For purposes of operational continuity, the agreement should also include a provision assigning custody of your medical records to the hospital. Under the federal Health Insurance Portability and Accountability Act and privacy regulations, both the acquiring hospital and the selling physician are “covered entities” subject to the privacy rule requirements. Patients will also need to be notified of the transfer of their records, so the assets purchase agreement should allocate this responsibility.

Finally, because no hospital/physician employment arrangement is “a sure thing,” the asset purchase agreement should include a mechanism to disengage from the arrangement. The unwind provisions should address your ability to reacquire your assets and return to private practice, and it should dovetail with employment agreement and restrictive covenant provisions. The provisions should also clearly spell out when and how the unwind option can be exercised.

The employment agreement
The employment agreement sets the parameters for your ongoing relationship with the hospital and should specifically address issues such as term and termination, compensation, and dispute resolution processes.

Most hospital employment agreements will have a term of not more than 5 years, although 3-year terms are fairly typical. Even with a defined term, however, the typical employment agreement will permit early termination by the hospital, the physician, or both. If the agreement can be terminated “for cause,” the grounds for cause should be spelled out clearly and should be as objective as possible. Also, if the agreement can be terminated prior to the end of the term without cause, sufficient notice should be required to permit you to make new practice arrangements.

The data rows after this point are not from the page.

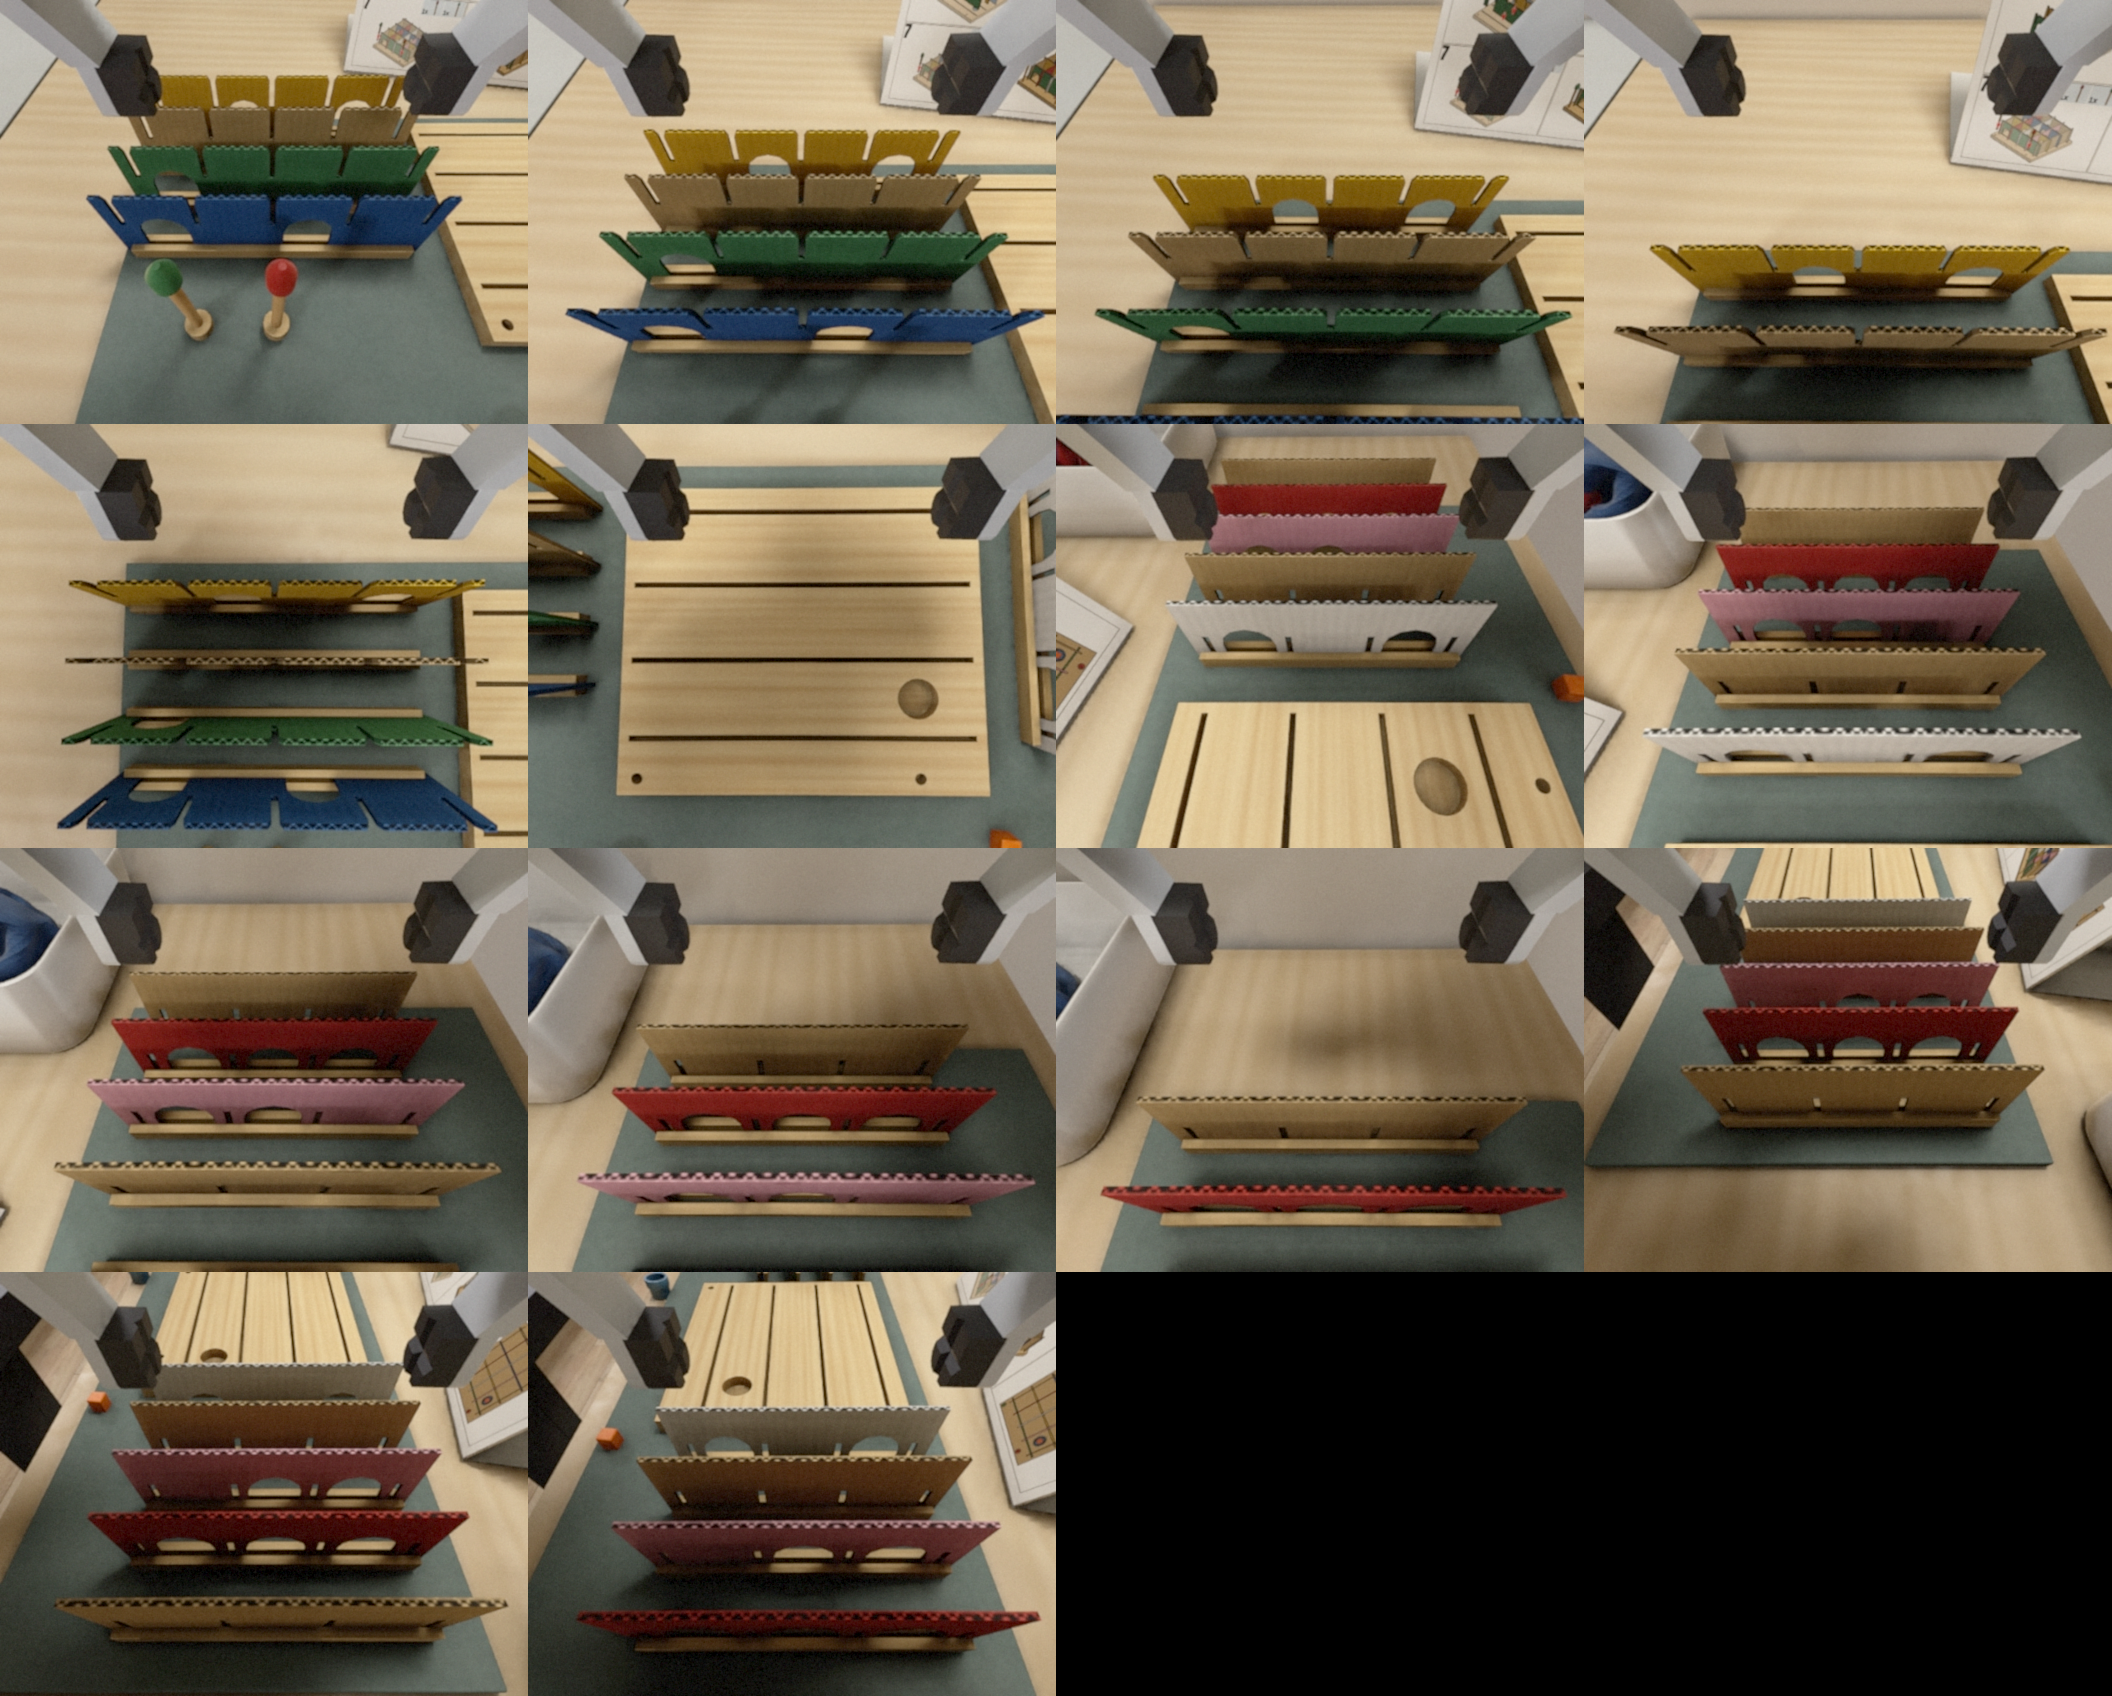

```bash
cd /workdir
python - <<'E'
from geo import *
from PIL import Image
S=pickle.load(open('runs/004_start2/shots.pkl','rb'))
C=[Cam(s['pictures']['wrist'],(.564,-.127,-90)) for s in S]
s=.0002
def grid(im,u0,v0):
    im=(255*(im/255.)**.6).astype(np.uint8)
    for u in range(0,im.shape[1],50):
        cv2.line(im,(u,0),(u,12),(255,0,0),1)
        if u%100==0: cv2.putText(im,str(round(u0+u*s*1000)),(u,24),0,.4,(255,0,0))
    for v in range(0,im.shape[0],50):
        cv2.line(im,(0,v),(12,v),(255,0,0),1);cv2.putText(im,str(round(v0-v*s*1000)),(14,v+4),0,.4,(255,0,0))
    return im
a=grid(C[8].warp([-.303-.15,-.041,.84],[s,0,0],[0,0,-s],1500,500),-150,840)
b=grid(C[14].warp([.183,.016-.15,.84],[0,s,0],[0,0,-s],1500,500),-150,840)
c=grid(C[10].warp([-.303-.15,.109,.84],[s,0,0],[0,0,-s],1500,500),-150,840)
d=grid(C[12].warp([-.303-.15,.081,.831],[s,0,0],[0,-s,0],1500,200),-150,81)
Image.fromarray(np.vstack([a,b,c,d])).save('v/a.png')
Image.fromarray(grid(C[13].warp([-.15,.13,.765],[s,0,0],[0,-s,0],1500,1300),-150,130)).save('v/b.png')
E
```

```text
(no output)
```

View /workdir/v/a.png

Expect productivity to be a key component in your compensation arrangement. Productivity may be measured by charges, collections, or surrogate measures such as relative value units. Compensation plans may also allocate certain direct and indirect practice costs to you as an employee. Performance criteria should be designed to create appropriate incentives, measurable, and reasonably achievable. Any costs allocated to the employed physician should be clearly defined in advance and subject to budgetary limits. Finally, the employment agreement should include an adjustment mechanism if performance targets are not met.

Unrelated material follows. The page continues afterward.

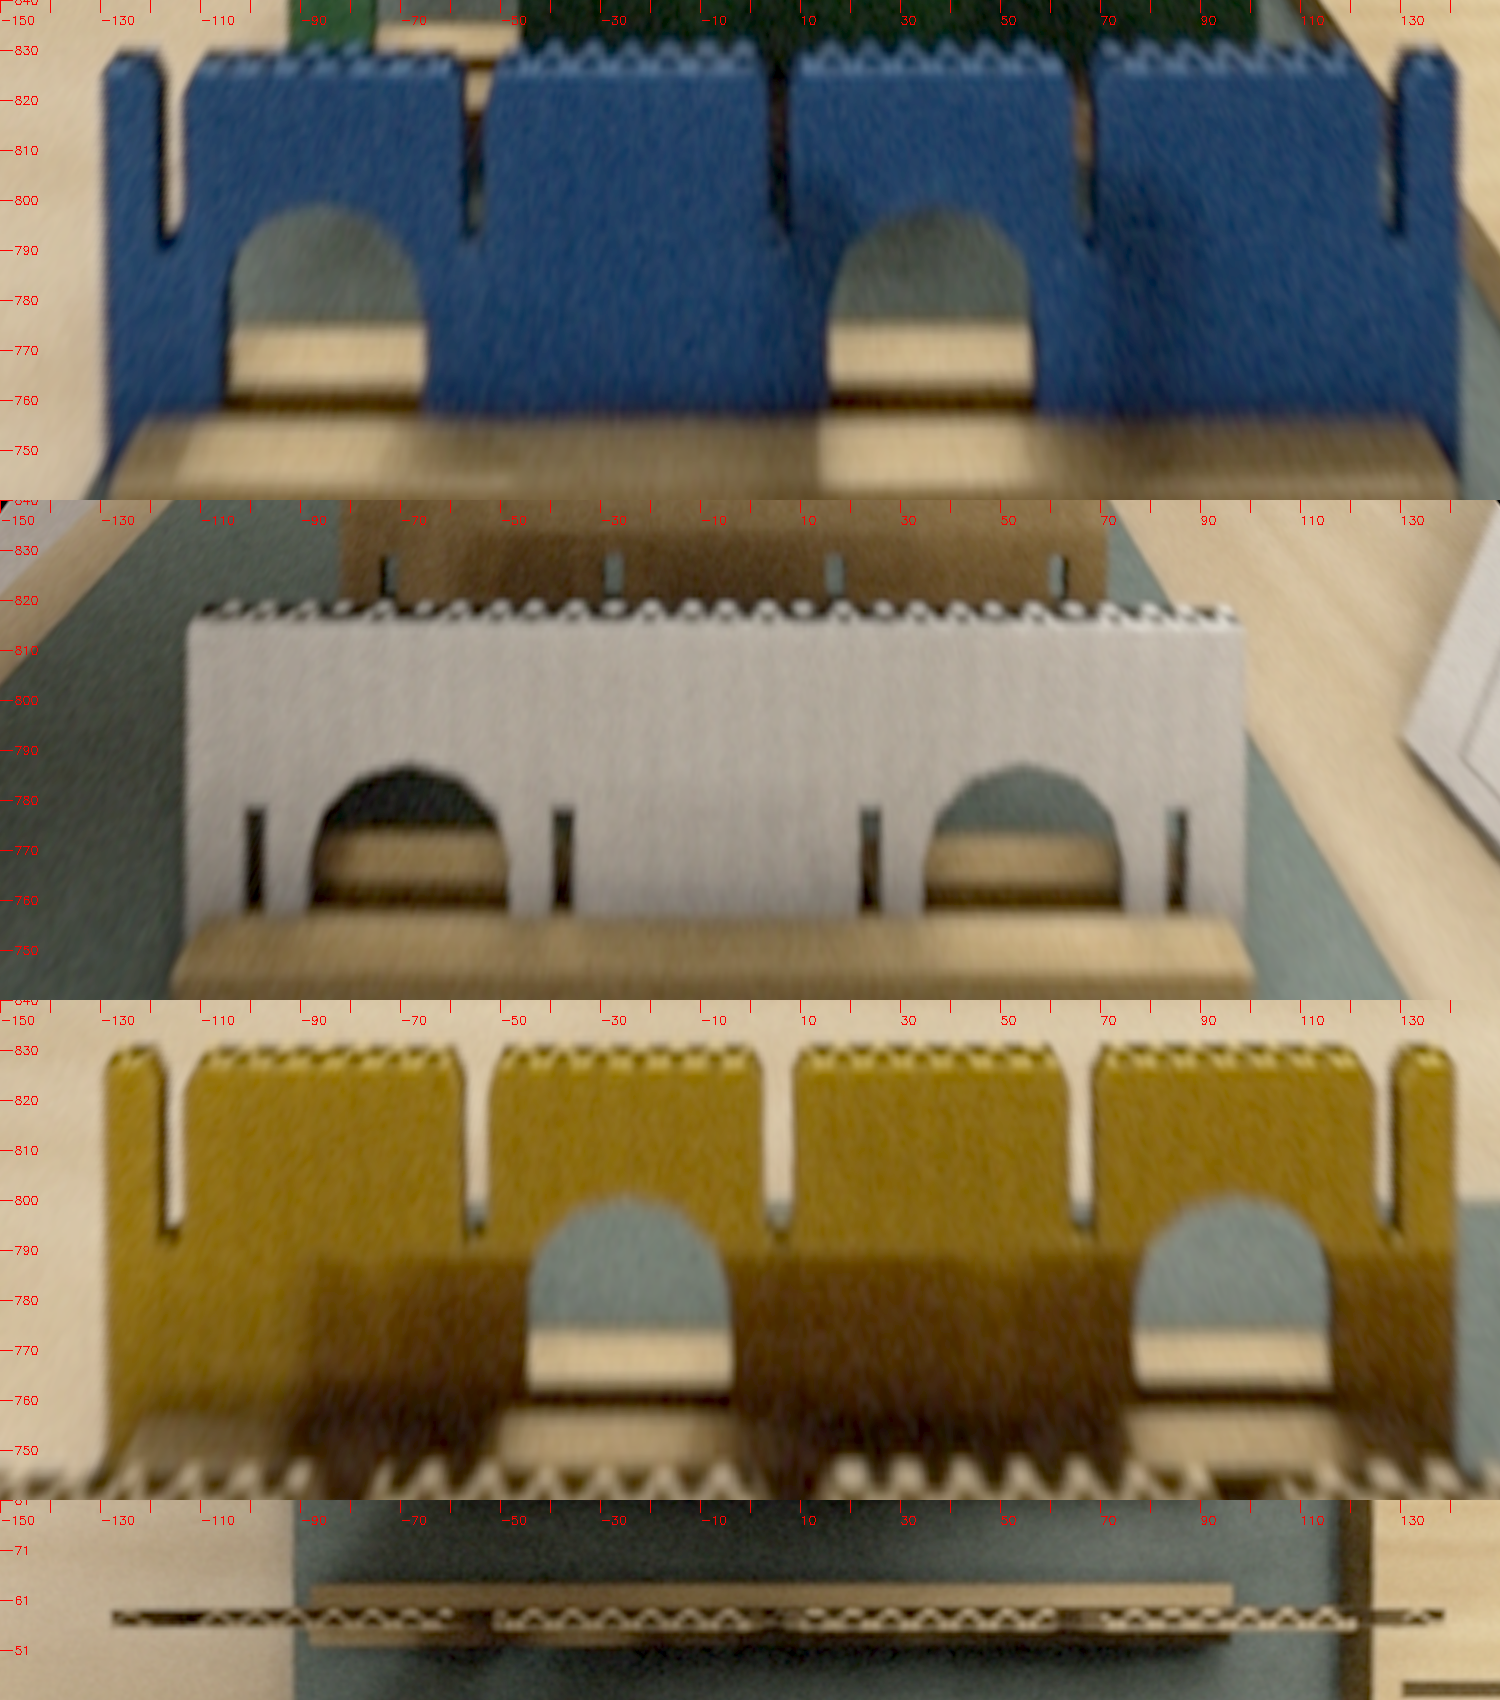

Because disputes are bound to arise in any relationship, a dispute resolution process should be part of the employment agreement. Effective dispute resolution processes may involve formal mediation through an outside service, but informal processes may be more efficient and cost-effective for resolving small disagreements. For example, the agreement may call for certain kinds of disputes to be resolved by a small committee made up of representatives from hospital administration and medical staff members.

Tailored for success
Selling to a hospital and entering into an employment agreement can be an attractive alternative to private practice in these uncertain times. Both parties to the transaction must carefully evaluate their differences and seek to structure the relationship to create incentives for mutual long-term success.